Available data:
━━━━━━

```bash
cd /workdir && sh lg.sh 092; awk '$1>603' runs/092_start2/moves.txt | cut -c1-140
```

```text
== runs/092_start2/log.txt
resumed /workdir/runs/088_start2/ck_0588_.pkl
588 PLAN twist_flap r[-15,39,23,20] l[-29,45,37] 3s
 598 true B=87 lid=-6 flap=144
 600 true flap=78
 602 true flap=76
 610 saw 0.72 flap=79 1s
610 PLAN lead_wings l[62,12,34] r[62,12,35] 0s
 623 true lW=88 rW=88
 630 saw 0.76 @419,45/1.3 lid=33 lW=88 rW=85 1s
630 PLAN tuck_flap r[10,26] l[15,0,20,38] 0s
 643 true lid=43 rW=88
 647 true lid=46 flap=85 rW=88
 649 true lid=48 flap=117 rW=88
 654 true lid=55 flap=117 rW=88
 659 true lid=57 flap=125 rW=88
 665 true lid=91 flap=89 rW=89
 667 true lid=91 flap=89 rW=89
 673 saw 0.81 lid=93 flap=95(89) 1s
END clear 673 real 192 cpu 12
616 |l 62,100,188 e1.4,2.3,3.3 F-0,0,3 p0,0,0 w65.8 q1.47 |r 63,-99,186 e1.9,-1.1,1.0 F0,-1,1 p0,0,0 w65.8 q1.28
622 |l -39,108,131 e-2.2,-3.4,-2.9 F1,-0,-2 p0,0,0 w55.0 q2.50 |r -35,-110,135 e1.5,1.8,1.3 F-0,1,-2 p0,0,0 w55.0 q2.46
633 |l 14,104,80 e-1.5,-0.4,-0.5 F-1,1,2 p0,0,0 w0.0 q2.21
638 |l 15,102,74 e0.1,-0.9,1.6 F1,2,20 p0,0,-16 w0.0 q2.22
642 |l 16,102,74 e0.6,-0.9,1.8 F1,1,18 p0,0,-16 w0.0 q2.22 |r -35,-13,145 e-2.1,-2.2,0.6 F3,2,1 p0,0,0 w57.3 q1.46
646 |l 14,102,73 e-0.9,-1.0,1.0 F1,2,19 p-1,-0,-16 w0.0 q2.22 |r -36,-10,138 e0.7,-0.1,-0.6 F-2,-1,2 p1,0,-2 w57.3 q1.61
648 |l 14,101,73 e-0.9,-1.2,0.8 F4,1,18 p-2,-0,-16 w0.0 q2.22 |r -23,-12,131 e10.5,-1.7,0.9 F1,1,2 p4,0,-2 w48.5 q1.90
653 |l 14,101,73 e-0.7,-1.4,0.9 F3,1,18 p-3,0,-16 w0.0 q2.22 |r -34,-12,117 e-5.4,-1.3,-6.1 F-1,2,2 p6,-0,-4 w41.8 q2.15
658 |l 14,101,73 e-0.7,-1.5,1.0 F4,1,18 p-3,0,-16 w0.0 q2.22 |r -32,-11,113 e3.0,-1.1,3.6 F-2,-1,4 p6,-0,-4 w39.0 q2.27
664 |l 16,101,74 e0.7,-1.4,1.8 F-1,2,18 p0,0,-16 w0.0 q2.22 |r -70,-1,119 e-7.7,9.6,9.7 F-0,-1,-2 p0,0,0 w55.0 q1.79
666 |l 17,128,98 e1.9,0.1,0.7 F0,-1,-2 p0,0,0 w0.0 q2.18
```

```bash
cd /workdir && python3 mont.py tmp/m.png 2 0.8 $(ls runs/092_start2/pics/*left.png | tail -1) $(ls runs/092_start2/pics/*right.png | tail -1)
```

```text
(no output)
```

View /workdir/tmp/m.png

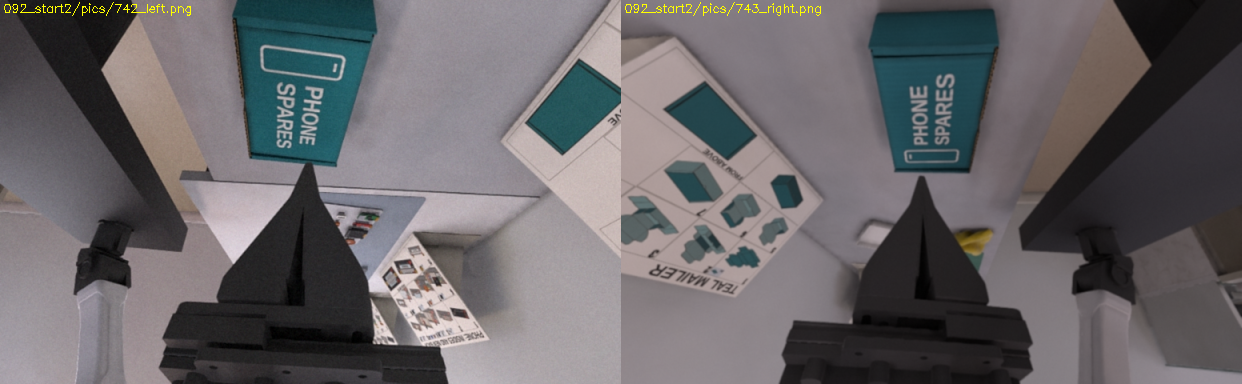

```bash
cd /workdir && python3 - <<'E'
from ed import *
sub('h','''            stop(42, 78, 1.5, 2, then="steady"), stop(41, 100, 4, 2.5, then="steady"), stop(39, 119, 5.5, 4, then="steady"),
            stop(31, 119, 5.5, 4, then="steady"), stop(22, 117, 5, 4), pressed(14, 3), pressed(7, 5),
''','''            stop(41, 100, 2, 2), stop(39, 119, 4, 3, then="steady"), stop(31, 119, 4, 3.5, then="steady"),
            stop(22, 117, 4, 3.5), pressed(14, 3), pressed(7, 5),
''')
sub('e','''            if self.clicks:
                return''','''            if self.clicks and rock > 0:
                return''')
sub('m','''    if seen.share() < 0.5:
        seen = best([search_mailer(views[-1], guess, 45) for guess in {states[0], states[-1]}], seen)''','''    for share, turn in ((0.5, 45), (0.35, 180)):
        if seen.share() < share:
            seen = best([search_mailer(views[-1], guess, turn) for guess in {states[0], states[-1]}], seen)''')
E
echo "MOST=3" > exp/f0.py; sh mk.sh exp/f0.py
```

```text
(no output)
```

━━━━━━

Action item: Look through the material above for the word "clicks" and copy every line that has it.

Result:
sub('e','''            if self.clicks:
                return''','''            if self.clicks and rock > 0:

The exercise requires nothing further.